Clemenceau et la censure

Sylvie Brodziak

Maîtresse de conférences HDR en littérature française et histoire des idées à l’université de Paris Seine-Cergy-Pontoise

 

Pendant toute sa carrière de journaliste, Clemenceau s’est battu pour la liberté de la presse. Malgré tout, une fois arrivé à la présidence du Conseil en 1917, il admet la nécessité de la censure pour bien conduire la guerre.

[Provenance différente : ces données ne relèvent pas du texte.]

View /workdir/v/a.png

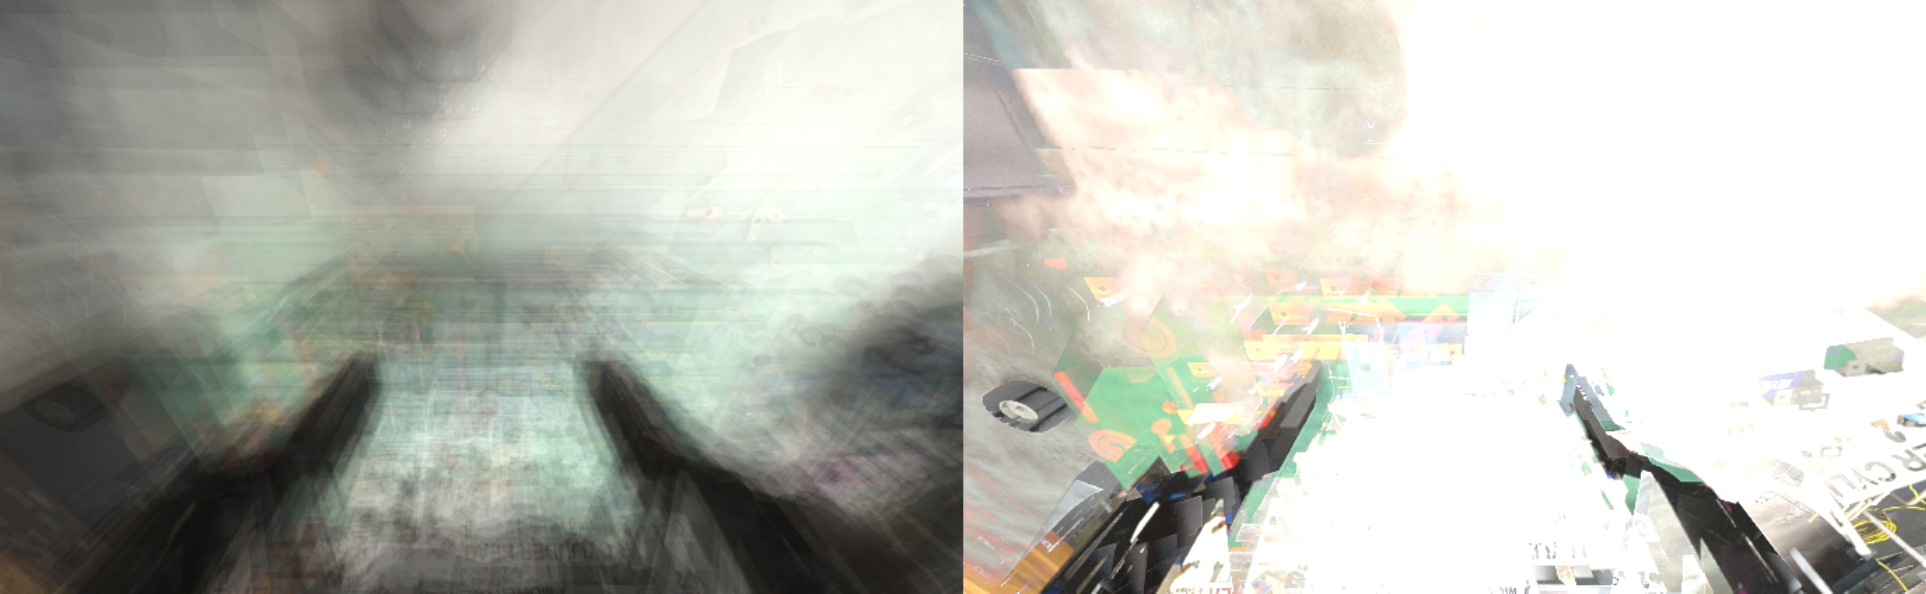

Dès les débuts de sa carrière politique, sous Napoléon III, Clemenceau fut victime des humeurs de Madame Anastasie, plus connue sous le nom de censure. Jeune journaliste, il a participé à des feuilles éphémères, toutes disparues sous les ciseaux de la censure impériale. En 1862 et 1863, les interdictions successives du Travail et du Matin font de lui un fervent militant pour l’entière liberté de la presse, et, une fois élu député, il se bat avec ardeur pour l’obtenir.

Ainsi, le 1er février 1881, à la Chambre, il s’oppose au délit d’outrage à la République parce que « la liberté est le principe du gouvernement [des Républicains] et qu’il ne peut se concevoir de république démocratique sans liberté. » De même, en 1893-1894, au plus fort de la vague d’attentats anarchistes, il refuse catégoriquement l’altération de la loi du 29 juillet 1881 et, dans son journal La Justice, rejette « les lois scélérates », atteinte importante à toutes les libertés mises en place par la IIIe République : « A mon sens, la liberté de presse est moins la liberté de tout écrire que la liberté de tout lire. En ce sens, c’est la liberté de tous les Français. »

En 1914, l’état de guerre rétablit la censure et l’organise progressivement jusqu’en janvier 1915. La loi du 5 août 1914 sur les indiscrétions de la presse en temps de guerre interdit un certain nombre d’informations militaires et diplomatiques susceptibles de livrer à l’ennemi des informations ou d’abîmer le moral des troupes et de l’arrière.

Le journal de Georges Clemenceau L’Homme libre, né en mai 1913, est très vite visé. Dès le 29 septembre 1914, le ministre de l’Intérieur Malvy le suspend à la suite d’un article dans lequel l’ancien médecin qu’est Clemenceau dénonce le transport des soldats blessés dans des wagons à bestiaux non nettoyés. Le lendemain, en réaction, apparaît légalement l’Homme Enchaîné.

Désireux de faire entendre sa voix et de poursuivre ses critiques, le Tigre défie la censure, et jusqu’au 16 novembre 1917, date de son arrivée à la présidence du Conseil, L’homme enchaîné, presque quotidiennement censuré, est saisi plusieurs fois.

Malgré tout, après Verdun, face à la nécessité patriotique de consolider l’Union Sacrée, Georges Clemenceau, éternel opposant à la censure, admet sa nécessité pour bien conduire la guerre. En conséquence, une fois au pouvoir, il fait sans état d’âme appliquer la loi du 5 août, mais en limite scrupuleusement le recours, comme il l’exprime dans son discours d’investiture, le 20 novembre 1917 : « Nous avons payé nos libertés d’un trop grand prix pour en céder quelque chose au-delà du soin de prévenir les divulgations, les excitations dont pourrait profiter l’ennemi. Une censure sera maintenue des informations diplomatiques et militaires, aussi bien que de celles qui seraient susceptibles de troubler la paix civile. Cela jusqu’aux limites du respect des opinions. Un bureau de presse fournira des avis — rien que des avis — à qui les sollicitera. En temps de guerre, comme en temps de paix, la liberté s’exerce sous la responsabilité personnelle de l’écrivain. En dehors de cette règle, il n’y a qu’arbitraire, anarchie. »

Ainsi, fidèle au journaliste qu’il a été, Georges Clemenceau, à la différence de Briand qui l’a précédé, a assoupli la censure pour achever la guerre.